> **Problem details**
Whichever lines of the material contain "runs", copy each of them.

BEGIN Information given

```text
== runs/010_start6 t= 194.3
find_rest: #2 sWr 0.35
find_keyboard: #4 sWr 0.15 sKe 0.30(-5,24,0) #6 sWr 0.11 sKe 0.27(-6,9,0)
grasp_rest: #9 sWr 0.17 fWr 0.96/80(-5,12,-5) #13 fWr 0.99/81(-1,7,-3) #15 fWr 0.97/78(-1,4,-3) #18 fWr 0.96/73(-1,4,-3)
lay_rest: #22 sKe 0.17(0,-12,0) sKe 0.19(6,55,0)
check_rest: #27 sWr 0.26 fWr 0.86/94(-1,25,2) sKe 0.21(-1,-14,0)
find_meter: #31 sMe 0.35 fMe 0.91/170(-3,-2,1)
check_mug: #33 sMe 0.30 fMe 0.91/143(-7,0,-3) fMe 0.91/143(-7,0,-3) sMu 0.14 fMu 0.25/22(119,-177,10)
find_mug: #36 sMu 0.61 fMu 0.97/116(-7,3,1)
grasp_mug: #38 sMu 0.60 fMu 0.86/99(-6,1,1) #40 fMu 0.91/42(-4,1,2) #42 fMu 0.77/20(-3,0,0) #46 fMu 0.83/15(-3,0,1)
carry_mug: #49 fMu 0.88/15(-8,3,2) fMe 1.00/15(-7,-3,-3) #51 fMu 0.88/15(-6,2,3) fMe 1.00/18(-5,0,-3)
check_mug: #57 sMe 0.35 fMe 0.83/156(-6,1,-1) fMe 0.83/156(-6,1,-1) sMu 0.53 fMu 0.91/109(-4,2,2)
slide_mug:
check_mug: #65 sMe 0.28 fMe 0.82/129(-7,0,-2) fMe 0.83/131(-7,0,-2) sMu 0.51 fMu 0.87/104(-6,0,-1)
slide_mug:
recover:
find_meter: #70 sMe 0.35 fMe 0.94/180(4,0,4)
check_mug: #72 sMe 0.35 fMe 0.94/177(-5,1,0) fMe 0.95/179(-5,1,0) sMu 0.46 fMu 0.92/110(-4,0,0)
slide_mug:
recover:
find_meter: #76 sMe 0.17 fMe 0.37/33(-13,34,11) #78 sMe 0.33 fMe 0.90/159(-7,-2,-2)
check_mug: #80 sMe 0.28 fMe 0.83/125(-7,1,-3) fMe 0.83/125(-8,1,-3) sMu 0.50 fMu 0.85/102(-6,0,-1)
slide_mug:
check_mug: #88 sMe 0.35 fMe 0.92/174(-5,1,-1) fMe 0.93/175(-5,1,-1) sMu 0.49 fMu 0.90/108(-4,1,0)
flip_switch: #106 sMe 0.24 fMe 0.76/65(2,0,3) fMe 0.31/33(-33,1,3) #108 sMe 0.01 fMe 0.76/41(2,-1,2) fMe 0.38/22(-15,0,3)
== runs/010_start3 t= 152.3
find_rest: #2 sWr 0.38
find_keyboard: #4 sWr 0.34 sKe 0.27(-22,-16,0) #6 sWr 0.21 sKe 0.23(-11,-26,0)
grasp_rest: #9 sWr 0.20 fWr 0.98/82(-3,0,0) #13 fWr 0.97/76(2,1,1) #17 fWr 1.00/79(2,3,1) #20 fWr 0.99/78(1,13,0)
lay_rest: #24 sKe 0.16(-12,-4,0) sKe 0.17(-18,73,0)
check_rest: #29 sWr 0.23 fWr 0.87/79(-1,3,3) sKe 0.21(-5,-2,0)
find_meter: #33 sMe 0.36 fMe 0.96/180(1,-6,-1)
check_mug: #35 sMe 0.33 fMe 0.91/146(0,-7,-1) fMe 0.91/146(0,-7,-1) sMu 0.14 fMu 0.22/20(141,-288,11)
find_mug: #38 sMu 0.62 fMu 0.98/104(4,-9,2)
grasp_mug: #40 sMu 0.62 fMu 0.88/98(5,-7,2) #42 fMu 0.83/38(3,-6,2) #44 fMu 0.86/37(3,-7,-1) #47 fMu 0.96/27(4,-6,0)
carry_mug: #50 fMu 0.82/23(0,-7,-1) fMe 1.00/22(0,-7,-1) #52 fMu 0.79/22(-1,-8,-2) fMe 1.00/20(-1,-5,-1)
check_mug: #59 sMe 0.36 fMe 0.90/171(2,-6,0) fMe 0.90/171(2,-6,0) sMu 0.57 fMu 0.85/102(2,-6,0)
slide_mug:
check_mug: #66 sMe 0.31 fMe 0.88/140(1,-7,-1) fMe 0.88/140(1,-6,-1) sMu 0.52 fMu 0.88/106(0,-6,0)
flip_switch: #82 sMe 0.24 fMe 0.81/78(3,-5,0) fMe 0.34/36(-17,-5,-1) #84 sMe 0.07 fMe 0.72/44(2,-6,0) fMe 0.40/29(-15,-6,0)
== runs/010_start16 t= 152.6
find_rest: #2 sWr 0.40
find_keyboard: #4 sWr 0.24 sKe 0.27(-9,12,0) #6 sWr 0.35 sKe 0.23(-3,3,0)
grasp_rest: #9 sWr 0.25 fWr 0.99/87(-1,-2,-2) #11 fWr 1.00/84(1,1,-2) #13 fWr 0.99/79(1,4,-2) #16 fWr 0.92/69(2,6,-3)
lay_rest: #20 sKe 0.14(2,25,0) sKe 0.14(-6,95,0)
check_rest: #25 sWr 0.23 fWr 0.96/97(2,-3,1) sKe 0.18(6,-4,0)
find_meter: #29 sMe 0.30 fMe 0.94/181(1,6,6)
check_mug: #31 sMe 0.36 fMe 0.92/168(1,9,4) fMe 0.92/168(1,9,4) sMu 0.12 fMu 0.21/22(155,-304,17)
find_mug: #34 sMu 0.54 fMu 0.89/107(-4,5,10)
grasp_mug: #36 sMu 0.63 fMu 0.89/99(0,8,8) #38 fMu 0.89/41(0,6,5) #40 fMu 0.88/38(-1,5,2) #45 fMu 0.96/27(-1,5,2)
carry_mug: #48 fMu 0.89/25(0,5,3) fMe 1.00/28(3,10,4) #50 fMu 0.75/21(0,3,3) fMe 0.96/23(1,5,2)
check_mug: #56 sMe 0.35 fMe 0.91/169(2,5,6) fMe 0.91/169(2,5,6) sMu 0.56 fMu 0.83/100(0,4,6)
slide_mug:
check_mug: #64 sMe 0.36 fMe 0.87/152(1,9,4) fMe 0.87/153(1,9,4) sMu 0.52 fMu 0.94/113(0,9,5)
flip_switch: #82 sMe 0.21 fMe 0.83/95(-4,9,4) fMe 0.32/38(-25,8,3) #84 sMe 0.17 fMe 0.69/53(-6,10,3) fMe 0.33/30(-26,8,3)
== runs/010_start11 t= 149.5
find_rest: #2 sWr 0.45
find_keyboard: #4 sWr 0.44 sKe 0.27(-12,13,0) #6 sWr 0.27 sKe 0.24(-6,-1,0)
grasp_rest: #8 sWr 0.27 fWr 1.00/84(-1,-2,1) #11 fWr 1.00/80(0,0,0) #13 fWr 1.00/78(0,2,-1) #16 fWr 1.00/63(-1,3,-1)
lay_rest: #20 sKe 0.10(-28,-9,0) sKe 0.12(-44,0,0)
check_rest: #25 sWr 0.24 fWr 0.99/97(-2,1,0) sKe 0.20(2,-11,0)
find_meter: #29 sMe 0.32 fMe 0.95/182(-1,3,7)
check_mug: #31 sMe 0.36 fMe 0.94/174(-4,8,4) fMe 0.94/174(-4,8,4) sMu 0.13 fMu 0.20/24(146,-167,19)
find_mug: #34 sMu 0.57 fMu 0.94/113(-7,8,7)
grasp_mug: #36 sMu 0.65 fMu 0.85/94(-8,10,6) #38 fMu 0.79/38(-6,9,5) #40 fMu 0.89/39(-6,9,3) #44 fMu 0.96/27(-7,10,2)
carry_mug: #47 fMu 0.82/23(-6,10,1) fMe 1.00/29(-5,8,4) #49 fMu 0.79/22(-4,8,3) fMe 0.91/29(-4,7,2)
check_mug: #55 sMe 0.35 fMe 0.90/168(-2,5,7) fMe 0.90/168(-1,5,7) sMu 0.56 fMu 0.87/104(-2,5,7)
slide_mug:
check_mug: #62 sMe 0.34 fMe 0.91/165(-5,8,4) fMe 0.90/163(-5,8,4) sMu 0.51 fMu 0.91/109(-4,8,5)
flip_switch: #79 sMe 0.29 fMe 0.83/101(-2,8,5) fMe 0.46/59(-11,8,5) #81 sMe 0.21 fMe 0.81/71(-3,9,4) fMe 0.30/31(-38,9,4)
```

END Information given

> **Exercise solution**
== runs/010_start6 t= 194.3
== runs/010_start3 t= 152.3
== runs/010_start16 t= 152.6
== runs/010_start11 t= 149.5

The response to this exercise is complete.